I have always thought of it as the ultimate award show, a champagne-fueled room full of film and television elite, where amongst the glitz and glamour I could discreetly hold hands under the table with Justin Timberlake. It's been a long-term fantasy of mine.
Well, the JT part is more of a recent development, but otherwise I've enjoyed this fantasy since I was a little girl. I spent hours dreaming of having the best dressed hair, makeup, and gown, practicing my surprised and humbled expression as a nominee, and perfecting a speech that would bring the audience to hopeful tears.
As a child, I was a performer. A dancer and singer. An actress. Somewhere in storage is a black and white headshot of me as an aspiring child star, my name beneath my chubby-cheeked smiling face.

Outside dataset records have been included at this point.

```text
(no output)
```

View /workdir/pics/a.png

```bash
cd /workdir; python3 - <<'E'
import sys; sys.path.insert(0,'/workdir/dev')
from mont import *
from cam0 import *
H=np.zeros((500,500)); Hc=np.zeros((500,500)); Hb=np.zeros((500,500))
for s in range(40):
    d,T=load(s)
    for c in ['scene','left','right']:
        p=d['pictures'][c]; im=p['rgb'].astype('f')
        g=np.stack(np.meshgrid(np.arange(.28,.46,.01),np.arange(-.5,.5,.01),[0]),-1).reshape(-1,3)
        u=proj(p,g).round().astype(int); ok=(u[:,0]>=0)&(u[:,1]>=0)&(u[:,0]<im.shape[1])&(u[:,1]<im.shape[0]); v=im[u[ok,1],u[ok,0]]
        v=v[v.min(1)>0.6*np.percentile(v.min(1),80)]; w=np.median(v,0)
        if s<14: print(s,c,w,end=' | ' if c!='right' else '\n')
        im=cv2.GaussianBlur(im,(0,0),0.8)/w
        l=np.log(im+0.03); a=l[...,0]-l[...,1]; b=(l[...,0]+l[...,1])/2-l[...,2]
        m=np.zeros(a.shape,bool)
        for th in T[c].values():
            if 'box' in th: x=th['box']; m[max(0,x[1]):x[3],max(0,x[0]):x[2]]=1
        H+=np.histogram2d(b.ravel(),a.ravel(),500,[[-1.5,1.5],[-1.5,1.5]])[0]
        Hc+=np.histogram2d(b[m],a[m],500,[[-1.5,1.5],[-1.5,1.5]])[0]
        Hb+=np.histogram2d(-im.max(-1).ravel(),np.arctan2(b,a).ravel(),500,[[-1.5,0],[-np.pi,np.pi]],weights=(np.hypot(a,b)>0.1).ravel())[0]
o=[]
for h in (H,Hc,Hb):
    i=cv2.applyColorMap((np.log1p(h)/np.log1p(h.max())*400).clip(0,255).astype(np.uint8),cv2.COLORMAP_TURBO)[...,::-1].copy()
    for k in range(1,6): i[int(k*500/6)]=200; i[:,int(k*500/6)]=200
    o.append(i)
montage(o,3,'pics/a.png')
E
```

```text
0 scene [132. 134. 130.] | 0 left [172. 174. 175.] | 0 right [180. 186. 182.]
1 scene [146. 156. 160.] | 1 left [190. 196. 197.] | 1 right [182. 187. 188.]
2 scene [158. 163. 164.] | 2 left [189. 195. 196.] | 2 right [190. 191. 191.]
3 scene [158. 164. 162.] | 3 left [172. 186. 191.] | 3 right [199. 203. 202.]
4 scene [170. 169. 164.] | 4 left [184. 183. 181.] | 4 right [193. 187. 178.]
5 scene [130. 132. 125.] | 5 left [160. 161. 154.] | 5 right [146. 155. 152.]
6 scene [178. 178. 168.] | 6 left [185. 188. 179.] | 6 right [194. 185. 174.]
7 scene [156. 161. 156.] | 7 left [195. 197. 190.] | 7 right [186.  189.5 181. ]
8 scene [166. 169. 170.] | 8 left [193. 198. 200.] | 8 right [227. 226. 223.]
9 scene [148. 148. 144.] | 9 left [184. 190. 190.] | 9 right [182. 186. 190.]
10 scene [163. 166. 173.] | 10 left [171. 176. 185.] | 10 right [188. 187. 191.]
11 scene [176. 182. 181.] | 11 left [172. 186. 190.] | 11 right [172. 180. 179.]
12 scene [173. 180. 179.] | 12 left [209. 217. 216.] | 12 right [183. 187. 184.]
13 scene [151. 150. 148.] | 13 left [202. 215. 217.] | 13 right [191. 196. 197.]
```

|In a leotard and ballet slippers: TADA!|
In fact, it's a shame most of you missed my critically acclaimed performance in a play I also wrote. It was a modern adaptation of The Ugly Duckling in which I played the girlfriend of the lead character, Snoop Ducky Duck. My role even included an alternate version of On My Own from Les Miserables featuring the following lyrics: "On my own, I love a duck with a beauty. That lies within him oh so truly. And even though the other ducks they say: He's ugly, oh I hate him, he's disgusting... how they rate him."
I know. I can't make this stuff up.
I had a passion for show business until probably my early teen years. That's when I started to hesitate.
I remember thinking I could never audition for a show because the director might be seated at a distance and ask me a question. This was an imaginary scenario, of course, but in my mind, I pictured myself unable to hear him, leaving me frozen in embarrassment and running offstage in tears.
I didn't ever want to take that risk. And so I pushed my starlet dreams aside. I let go.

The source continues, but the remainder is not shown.